Julia was collecting fir-cones. All around her the land lay brown and still; dead heather, and sometimes dead bracken, a shade paler, and, more rarely, gorse bushes, nearly brown, too, in their sober winter dress. It was almost flat, a wonderful illimitable place, very remote, very silent, unbroken except for occasional pine-trees. These were not scattered but grew in clumps, miles apart, though looking near in this place of distances, and also in a belt not more than five or six trees wide, winding mile after mile like a black band over the plain. Julia stood on the edge of this belt now, gathering the dropped cones and putting them into a sack. The afternoon was advanced and already it was beginning to grow dark among the trees, but she determined not to go till she had got all she could carry. It was the first time she had been to collect cones; she had sent her father once and Mr. Gillat once. They had taken longer and gathered less than she, but it was not on that account that she had gone herself to-day. Rather it was because she wanted to go to the dark belt of trees which she saw every day from her window, and because she wanted to go right out into the wide open land and see what it looked like and feel what it felt like. And when she got there she found it, like the Dunes, all she had expected and more.

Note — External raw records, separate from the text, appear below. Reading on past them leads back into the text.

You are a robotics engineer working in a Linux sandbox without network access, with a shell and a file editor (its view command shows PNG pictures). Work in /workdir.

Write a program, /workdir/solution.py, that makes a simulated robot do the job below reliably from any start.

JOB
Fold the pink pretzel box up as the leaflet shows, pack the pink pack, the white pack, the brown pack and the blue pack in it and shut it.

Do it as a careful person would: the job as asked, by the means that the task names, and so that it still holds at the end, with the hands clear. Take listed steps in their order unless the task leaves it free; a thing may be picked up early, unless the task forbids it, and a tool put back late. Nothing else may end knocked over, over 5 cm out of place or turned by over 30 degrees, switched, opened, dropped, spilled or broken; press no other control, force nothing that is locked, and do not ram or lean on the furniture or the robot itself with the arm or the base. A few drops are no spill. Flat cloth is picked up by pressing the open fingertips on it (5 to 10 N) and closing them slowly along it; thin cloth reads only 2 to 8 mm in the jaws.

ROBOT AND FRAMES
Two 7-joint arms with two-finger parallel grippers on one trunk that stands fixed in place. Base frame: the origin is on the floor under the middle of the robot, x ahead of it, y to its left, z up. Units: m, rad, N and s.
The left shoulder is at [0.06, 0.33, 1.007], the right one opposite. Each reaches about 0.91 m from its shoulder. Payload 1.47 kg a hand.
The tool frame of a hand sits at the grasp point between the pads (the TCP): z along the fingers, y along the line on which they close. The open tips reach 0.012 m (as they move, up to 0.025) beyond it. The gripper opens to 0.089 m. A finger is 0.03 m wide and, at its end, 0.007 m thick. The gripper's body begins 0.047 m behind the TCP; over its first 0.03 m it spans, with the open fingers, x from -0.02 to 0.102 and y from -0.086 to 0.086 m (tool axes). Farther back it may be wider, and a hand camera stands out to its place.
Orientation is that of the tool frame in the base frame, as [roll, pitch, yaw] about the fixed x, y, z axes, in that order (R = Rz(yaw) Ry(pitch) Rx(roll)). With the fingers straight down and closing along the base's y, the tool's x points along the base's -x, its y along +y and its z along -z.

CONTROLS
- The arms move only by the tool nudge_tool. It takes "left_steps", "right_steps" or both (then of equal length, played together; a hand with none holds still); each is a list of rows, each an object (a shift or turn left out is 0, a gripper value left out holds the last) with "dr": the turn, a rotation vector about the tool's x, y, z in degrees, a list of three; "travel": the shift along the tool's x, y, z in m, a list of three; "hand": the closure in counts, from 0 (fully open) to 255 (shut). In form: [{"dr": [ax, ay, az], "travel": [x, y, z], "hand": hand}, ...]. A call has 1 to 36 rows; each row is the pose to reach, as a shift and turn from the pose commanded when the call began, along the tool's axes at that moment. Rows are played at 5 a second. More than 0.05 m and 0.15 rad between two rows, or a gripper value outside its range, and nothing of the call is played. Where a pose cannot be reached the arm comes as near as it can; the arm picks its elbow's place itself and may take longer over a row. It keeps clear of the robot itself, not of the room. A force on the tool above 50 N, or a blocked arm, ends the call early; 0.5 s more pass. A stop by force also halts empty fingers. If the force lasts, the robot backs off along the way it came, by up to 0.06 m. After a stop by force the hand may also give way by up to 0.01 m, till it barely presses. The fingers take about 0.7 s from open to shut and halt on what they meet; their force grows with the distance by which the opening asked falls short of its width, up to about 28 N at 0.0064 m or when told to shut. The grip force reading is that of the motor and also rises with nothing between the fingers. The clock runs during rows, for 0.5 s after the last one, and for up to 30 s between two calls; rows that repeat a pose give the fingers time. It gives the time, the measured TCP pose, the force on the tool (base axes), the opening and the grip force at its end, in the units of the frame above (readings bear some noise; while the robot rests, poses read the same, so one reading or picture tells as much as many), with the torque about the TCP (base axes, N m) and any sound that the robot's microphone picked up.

At last she had her sack full, and, shouldering it, carried it off on her back, which, seeing the comfort of the arrangement, must be the way Nature intended weights to be carried. Clear of the shadow of the trees it was lighter; the grey sky held the light long; twilight seemed to creep up from the ground rather than fall from above, as if darkness were an earth-born thing that gained slowly, and, for a time, only upon the brighter gift of Heaven. It was quieter, too, out here, for under the pines, though the weather was still, there was a breathing moan as if the trees sighed incessantly in their sleep. But out here in the brown land it was very quiet; the air light and dry and keen, with the flavour of the not distant sea mingled with the smell of the pines and the dead ferns—a thing to stir the pulse and revive the memory of the divine inheritance and the old belief that man is but a little lower than the angels, related to the infinite and god-like.
White’s Cottage stood where the heath-land ceased and the sand began. There was much sand; tradition said it had gradually overwhelmed a village that lay beyond; indeed, that White’s Cottage was the last and most distant house of the lost place. Be that as it may, it certainly was very solitary, rather far from the village of Halgrave, with no road leading to it except the track that came from Halgrave and stopped at the cottage gate—there was nowhere to go beyond.
Dusk had almost deepened to darkness when Julia reached the house; it gleamed curiously in the half light, for it was built of flints, for the most part grey, but with a paler one here and there catching the light. She put her sack of cones in one of the several sheds which were built on the sides of the cottage, and which, being of the same flint material, made it look larger than it was. Then she went into the kitchen.